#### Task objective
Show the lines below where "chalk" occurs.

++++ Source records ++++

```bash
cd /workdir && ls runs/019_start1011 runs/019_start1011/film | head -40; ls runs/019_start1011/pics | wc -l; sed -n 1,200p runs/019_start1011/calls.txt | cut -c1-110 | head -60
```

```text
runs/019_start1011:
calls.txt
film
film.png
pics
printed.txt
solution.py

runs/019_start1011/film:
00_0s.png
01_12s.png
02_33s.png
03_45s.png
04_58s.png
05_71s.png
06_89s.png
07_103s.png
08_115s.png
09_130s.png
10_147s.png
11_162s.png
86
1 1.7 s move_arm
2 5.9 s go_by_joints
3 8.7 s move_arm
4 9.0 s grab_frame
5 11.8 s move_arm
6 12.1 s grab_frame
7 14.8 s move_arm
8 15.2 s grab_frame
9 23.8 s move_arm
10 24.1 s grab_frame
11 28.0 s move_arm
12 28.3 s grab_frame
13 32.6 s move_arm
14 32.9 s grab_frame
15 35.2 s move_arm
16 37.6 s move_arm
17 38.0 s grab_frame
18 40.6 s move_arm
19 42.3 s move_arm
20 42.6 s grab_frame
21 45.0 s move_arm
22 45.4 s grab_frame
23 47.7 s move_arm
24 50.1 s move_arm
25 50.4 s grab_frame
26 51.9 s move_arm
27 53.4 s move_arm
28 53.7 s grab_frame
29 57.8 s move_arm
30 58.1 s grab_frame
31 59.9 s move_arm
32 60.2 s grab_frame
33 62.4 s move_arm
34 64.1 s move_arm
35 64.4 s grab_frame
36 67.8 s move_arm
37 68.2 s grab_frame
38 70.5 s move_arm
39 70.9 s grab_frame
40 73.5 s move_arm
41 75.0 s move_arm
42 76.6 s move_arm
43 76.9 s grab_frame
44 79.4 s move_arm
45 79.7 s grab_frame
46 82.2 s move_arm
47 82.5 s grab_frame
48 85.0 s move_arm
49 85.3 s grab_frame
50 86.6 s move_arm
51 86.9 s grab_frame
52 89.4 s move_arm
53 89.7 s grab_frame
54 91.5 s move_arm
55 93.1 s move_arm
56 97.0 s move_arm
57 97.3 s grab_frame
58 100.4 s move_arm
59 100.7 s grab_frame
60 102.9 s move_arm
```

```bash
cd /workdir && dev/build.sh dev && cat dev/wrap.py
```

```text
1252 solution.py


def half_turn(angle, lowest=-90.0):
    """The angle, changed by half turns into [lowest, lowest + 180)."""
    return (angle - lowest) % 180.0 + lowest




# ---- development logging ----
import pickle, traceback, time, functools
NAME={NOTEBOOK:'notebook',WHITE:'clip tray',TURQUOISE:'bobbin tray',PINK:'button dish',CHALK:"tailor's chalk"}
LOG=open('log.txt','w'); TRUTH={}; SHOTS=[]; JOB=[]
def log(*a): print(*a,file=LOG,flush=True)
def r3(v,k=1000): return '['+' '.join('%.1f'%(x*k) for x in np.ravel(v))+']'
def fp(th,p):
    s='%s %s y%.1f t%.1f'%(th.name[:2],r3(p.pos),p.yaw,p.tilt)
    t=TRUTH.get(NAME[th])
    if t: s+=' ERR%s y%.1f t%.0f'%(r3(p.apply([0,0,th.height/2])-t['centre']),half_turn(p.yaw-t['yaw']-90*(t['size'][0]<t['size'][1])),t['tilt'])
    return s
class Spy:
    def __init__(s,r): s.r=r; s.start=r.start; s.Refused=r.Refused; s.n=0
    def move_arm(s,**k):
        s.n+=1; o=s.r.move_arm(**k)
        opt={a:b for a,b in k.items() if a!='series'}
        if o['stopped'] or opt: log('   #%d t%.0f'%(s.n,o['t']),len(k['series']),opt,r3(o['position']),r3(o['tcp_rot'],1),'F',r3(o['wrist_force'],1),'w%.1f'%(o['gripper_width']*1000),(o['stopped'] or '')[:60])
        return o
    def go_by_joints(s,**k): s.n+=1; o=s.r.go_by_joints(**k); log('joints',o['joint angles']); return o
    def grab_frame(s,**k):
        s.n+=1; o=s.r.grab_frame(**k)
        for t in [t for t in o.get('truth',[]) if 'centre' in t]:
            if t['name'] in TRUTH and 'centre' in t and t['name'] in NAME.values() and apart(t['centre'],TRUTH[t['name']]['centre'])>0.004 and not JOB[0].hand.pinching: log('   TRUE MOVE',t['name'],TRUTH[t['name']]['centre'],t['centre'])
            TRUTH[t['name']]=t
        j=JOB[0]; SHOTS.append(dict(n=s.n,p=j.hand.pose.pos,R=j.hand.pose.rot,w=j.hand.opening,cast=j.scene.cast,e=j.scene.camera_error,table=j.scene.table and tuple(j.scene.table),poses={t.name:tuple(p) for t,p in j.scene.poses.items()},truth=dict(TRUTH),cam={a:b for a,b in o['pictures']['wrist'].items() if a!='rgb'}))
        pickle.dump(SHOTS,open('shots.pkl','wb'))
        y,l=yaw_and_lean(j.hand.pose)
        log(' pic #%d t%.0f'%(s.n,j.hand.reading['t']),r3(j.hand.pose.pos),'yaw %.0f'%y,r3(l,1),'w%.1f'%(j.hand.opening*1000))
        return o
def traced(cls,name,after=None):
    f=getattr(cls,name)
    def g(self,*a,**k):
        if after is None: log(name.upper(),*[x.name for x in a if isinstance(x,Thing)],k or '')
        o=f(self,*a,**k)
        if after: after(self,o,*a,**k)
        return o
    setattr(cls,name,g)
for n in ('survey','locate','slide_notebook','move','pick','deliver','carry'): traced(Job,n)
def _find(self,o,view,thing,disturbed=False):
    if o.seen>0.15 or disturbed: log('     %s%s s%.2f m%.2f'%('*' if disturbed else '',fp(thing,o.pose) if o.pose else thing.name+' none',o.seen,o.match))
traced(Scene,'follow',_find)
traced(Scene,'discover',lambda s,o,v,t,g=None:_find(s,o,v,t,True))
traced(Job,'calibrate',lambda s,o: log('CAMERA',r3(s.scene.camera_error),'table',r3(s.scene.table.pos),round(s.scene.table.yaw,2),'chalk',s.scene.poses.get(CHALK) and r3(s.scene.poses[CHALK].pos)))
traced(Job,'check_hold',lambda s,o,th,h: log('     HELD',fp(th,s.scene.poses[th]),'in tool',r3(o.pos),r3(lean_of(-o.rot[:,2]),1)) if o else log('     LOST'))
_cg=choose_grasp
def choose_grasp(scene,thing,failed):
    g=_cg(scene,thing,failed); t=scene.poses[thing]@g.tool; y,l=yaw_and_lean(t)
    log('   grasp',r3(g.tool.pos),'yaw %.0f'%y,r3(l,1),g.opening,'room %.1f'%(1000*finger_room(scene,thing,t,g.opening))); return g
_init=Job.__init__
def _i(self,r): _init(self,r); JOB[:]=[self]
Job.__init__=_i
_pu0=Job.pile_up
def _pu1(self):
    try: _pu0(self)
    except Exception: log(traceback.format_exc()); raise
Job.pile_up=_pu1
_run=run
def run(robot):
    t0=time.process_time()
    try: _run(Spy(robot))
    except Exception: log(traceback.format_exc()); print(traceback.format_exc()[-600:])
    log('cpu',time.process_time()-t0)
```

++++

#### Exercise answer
NAME={NOTEBOOK:'notebook',WHITE:'clip tray',TURQUOISE:'bobbin tray',PINK:'button dish',CHALK:"tailor's chalk"}
traced(Job,'calibrate',lambda s,o: log('CAMERA',r3(s.scene.camera_error),'table',r3(s.scene.table.pos),round(s.scene.table.yaw,2),'chalk',s.scene.poses.get(CHALK) and r3(s.scene.poses[CHALK].pos)))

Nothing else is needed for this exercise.